CLOC: Solidarity With the People and Their Struggles
Quito, Ecuador, October 8-16, 2010
Since September 11, 2001, with the fall of the twin towers, the USA has dealt a planetwide blow, and American power has become a global state of domination. It imposes on the planet a strategy of violent repression that employs diverse mechanisms such as open war, the wars on drugs, terror, and crime, paramilitarism, and humanitarian aid for disaster relief. In this way, social struggles and movements are criminalized.
With this end, American military bases have been expanded and cooperative operations between the US, NATO, and the police and armed forces of our countries have been reinforced. At the same time, we see on our continent the resurgence of groups determined to incite coups, who had success in Honduras due to the strong support of the United States, but who were defeated by popular mobilization in Bolivia, Venezuela, and Ecuador. The organizations of CLOC will remain mobilized and on alert to impede new groups of this kind.
The people are constantly being forced into mass migrations, so that big business can count on having industrial armies on reserve. The move from the country to the city is due to the scarcity and dispossession of land, military and paramilitary action, the loss of productive goods, poor quality of life, and the climate crisis. The result of this migration is the formation of strings of poverty in the cities, which many endure, living in misery and begging on the streets to feed their children. Transnational immigrants don’t have the same rights as local workers, including the rights to health and education, and their children are often without nationality.
In general on the Latin American continent, the human rights of farmers, Natives, and African-descendant people have been violated systematically and persistently by dominant powers bound up with national and transnational capital, like a historical inheritance from the Conquista. Today, it is a strategy of capitalism to disarticulate and destroy popular struggles and appropriate natural goods, to guarantee their looting from mines to the open sky, by means of dams, the massive exploitation of the ocean, the forced displacement of Native people, genetically modified monocultivation, and monopolistic control of food. The violation of human rights has become a state policy in many countries, including in their constitutional law. Femicide is the deepest and gravest form of human rights violation in Latin America, employing systematic kidnapping, rape, and murder.
The human rights of farmers, Native, and African-descendant peoples are systematically and persistently violated in Colombia, Peru, Honduras, Chile, the Dominican Republic, Haiti, Mexico and Panama. The assassinations and disappearances of unionists and social leaders and the forced displacement of hundreds of thousands of farmers are recurrent.
We live and suffer from capitalism’s capacity for destruction and devastation. However, the force of our struggles, the forms of unity that we continue to build, the growing value of our contributions, our visions and cultures, and the reemergence of life that we see in our triumphs, all assure us that our work will allow us to dismantle capitalism and build a country and a world that guarantee dignity and well-being for all.
In this way,
We express solidarity with the brave people of Haiti, who have mobilized en masse against military occupation and plundering and the imposition of genetically modified seeds, despite the tremendous subsequent difficulties of the earthquake.

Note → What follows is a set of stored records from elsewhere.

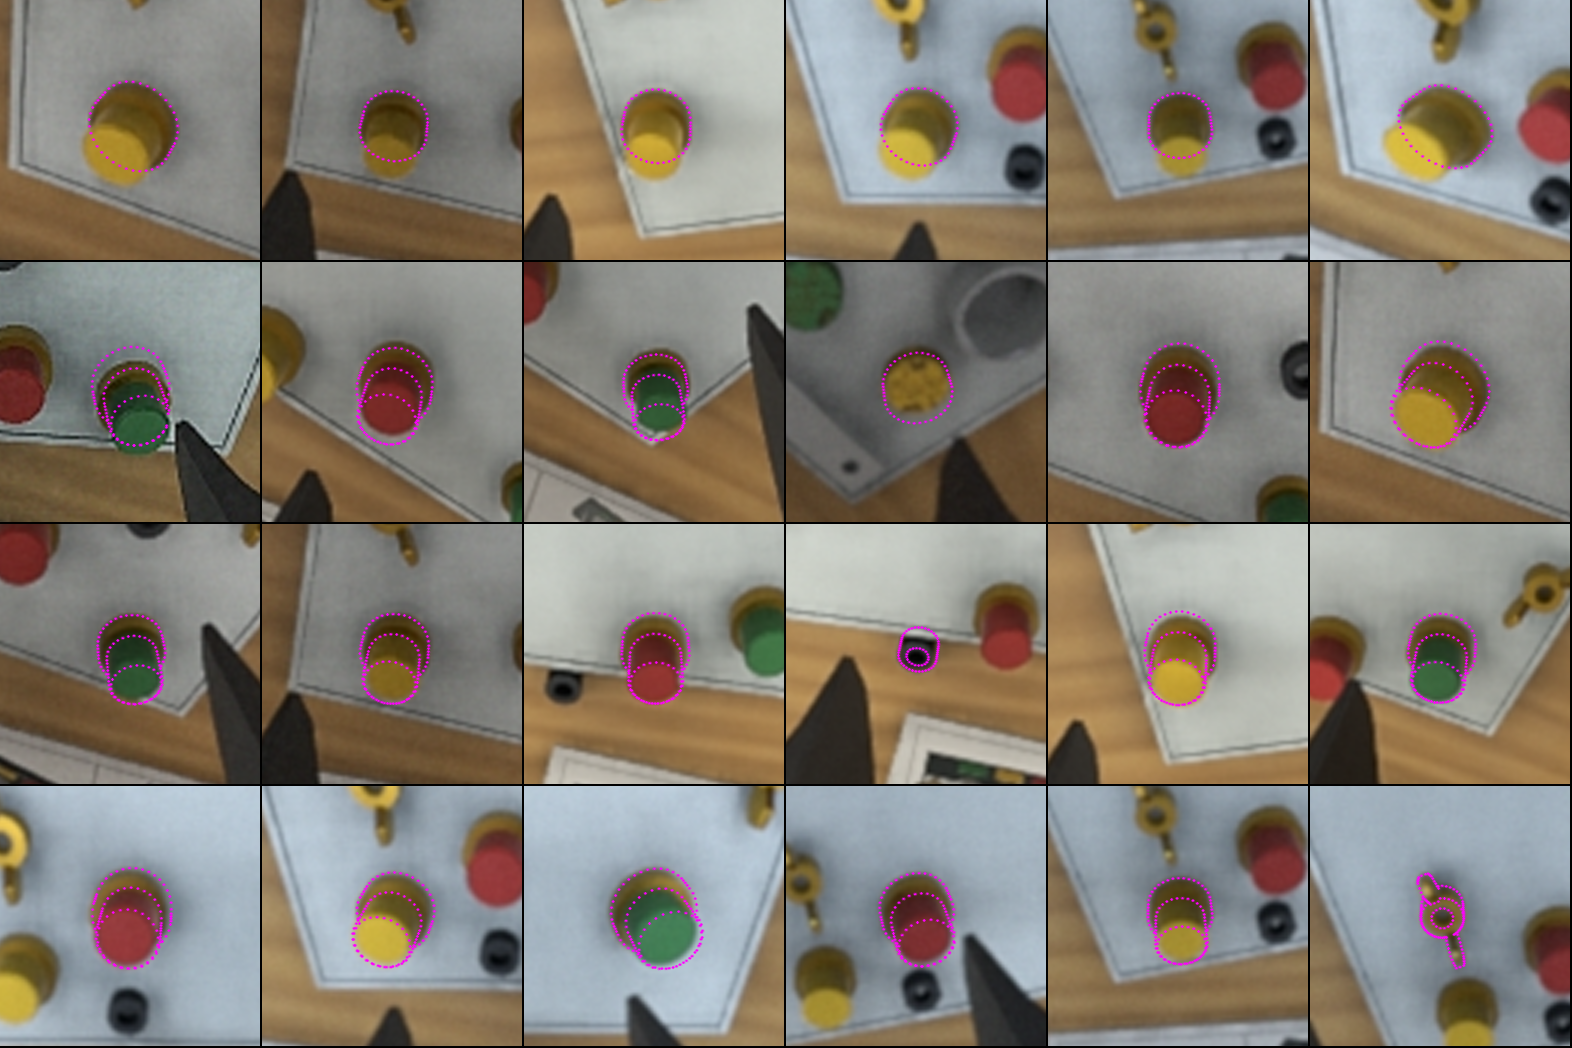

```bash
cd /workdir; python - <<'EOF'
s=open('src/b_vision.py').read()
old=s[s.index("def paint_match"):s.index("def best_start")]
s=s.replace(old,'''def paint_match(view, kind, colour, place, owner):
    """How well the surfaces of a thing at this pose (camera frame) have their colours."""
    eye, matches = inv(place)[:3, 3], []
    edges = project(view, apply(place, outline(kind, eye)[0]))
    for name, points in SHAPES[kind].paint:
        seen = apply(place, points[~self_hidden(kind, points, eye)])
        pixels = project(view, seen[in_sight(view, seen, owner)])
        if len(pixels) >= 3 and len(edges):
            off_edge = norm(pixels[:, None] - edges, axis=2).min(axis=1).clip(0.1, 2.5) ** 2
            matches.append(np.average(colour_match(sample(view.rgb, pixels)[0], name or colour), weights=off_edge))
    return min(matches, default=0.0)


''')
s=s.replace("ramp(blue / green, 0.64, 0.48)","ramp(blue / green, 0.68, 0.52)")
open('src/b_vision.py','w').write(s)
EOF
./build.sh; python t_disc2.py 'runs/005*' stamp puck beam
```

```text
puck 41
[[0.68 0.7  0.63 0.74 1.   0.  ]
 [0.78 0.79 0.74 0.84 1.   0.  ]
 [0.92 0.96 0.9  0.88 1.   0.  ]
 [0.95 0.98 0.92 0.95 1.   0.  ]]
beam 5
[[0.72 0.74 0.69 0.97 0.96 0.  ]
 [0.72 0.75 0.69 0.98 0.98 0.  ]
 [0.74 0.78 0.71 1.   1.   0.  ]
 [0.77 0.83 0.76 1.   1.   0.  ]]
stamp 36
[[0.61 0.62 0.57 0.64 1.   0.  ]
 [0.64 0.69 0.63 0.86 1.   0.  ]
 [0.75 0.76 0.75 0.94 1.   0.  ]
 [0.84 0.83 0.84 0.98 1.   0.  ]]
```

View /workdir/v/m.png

We express solidarity with the people of Colombia, who suffer systematic aggressions, state crimes, and paramilitarism, but resist them without surrender, and we demand political and diplomatic resolution of this social and armed conflict.
We reiterate our permanent solidarity with the Cuban Revolution and the Cuban people who have resisted 50 years of blockades on the part of the United States, and we demand the liberation of the five Cuban revolutionaries held prisoner by imperialism.
We also express solidarity with the struggle of the Mapuche people, and with those who after almost three months of hunger striking succeeded in forcing the hand of the Chilean state, and broadened the social sectors dedicated to fighting for the revocation of a spurious antiterrorism law.
We express solidarity with the popular resistance in Honduras, which despite the continued coup has achieved majority support in the constitutional assembly.
We express solidarity with and we support the struggles of the people affected by hydroelectric and other dams. We affirm our commitment to the fight against mining dams and against the privatization of energy and water, as states the declaration of our meeting. We affirm that water and energy are not merchandize. Water and energy should serve sovereignty and be under the control of the people.
We express solidarity with the Amazonian peoples and nations affected by the hydrocarbon projects in the Yasuní National Park.
We celebrate the triumph of social struggles in Bolivia and Ecuador, which have started deep processes of national transformation and have allowed the adoption of revolutionary national constitutions. We salute the Ecuadorian organizations that mobilized decisively and overcame an attempted coup in this country.
Globalize the fight, globalize hope!
Against the looting of capitalism and imperialism, America fights!
For the land and sovereignty of our people, America fights!